Mi peluquero, Andrés Gascó, al que soy fiel desde hace más de veinticinco años, es un filósofo. Y no me refiero a que hable de lo divino y lo humano mientras te corta el pelo, que eso, comedido como él es, no entra en sus costumbres. Me refiero a que mientras espera el próximo cliente mi peluquero no se entretiene ojeando el Hola o las muchas revistas de semejante condición que pone a disposición de sus clientes, ni tan siquiera chateando con su móvil, lo que también sería coherente para el gremio de peluquería en estos albores del siglo XXI.

Mi peluquero mata el tiempo entre corte y corte leyendo filosofía. En cada ocasión lo encuentro con un libro distinto, de esos tipo biblioteca breve del pensamiento. El último libro que reposaba sobre su mostrador era La Rebelión de las Masas, de Ortega y Gasset. Con anterioridad le vi leyendo el libro fundamental de un pensador sueco, socialista utópico de mitad del siglo XX, que abrazó la metafísica tras conocer la obra de otro tipo convenientemente nórdico que tampoco me sonaba ni lo mas mínimo, aunque reconozco que tuve la delicadeza de mentirle sobre este extremo.

No sé explicarlo muy bien, e igual es un punto esnobista por mi parte, pero me da buen rollo que mi peluquero lea filosofía.

Pero además es que en la piscina donde voy a practicar el sanísimo arte de enseñar a nadar a mi cría, coincido con un profesor jubilado de filosofía que practica el mismo deporte acuático con su nieta.
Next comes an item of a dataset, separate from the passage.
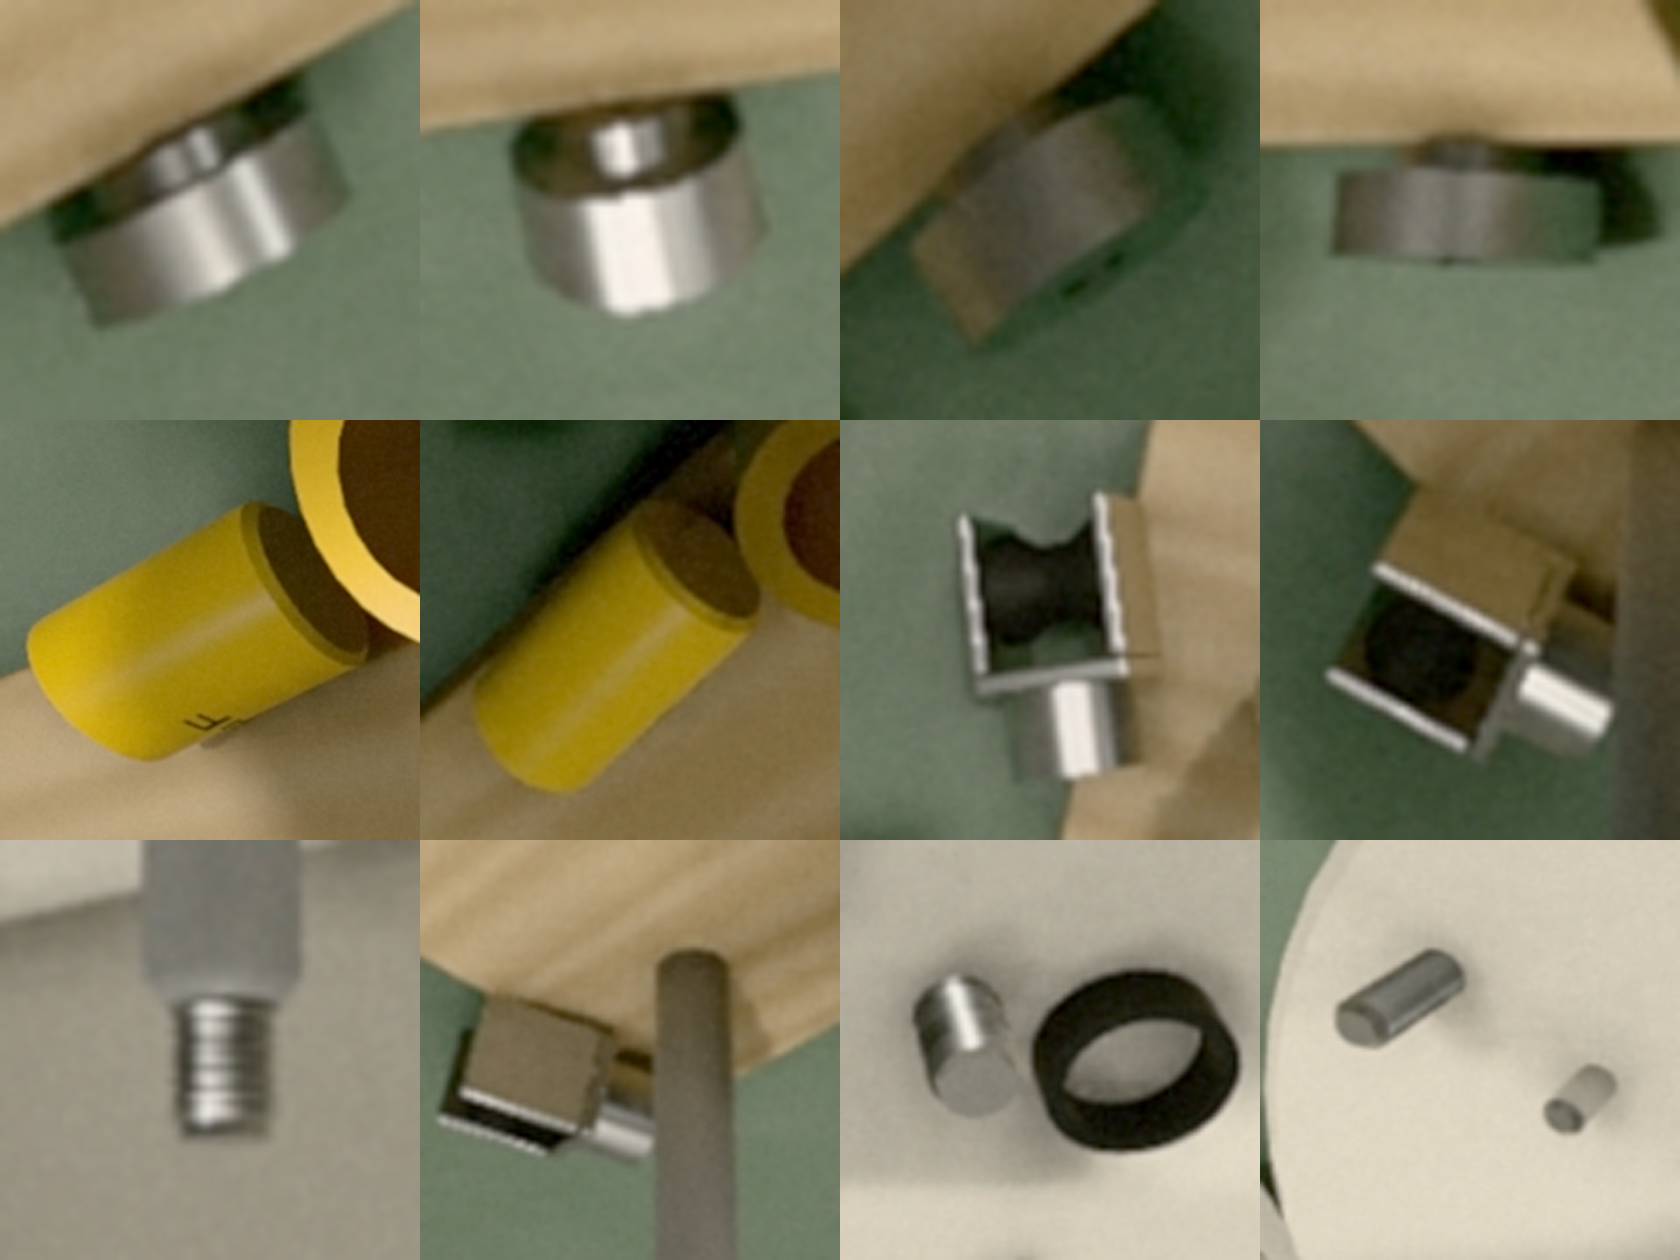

Que muy de cuando en cuando, en la atmósfera cargada de hombruna del vestuario, floten un par de nombres de clásicos o de pensamientos aristotélicos, también me da un tremendamente esnobista buen rollo, y tampoco sé explicarlo.

El caso es que mientras todas estas cosas me ocurren, de puro snob, me entero que en los nuevos planes educativos del Gobierno la asignatura de filosofía dejará de ser obligatoria. Y eso no me da ni una pizca de buen rollo.

Ahora es cuando me tocaría darle un poco de coherencia a esta columna defendiendo la preeminencia del conocimiento, argumentando la importancia de la filosofía en el sistema educativo, explicando la relevancia de enseñar a pensar, ensalzando la filosofía como una gimnasia mental que predispone a estar más preparado, o recordando la aportación de mis propios profesores de filosofía en la forja indeleble de mi misma mismísima personalidad, de mi ente en cuanto ente. Pero no me apetece.

Me apetece ser un poco más claro. Decir que una sociedad que reniega del pensamiento es una sociedad condenada al fracaso. Decir, quizás, que no entender que la filosofía es clave en la enseñanza es una excelente muestra de que quien tiene que hacerlo no entiende que la mente que luego será especializadamente científica o técnica requiere que sus neuronas se vayan engarzando con conceptos que provienen del mundo de las ideas. Decir, finalmente, que sin filosofía seremos más lerdos, más simplones y, al cabo, más ineptos.

A mi ya no me toca, porque siempre me quedará mi peluquero y mi compañero de piscina, pero me da tristeza que nuestros pequeños no vayan estar tan en contacto como nosotros estuvimos con conceptos y procesos de pensamiento tan deliciosamente bellos y tan radicalmente útiles, se pongan como se pongan, como nosotros estuvimos en aquellas preciosas mañanas de instituto en clase de filosofía.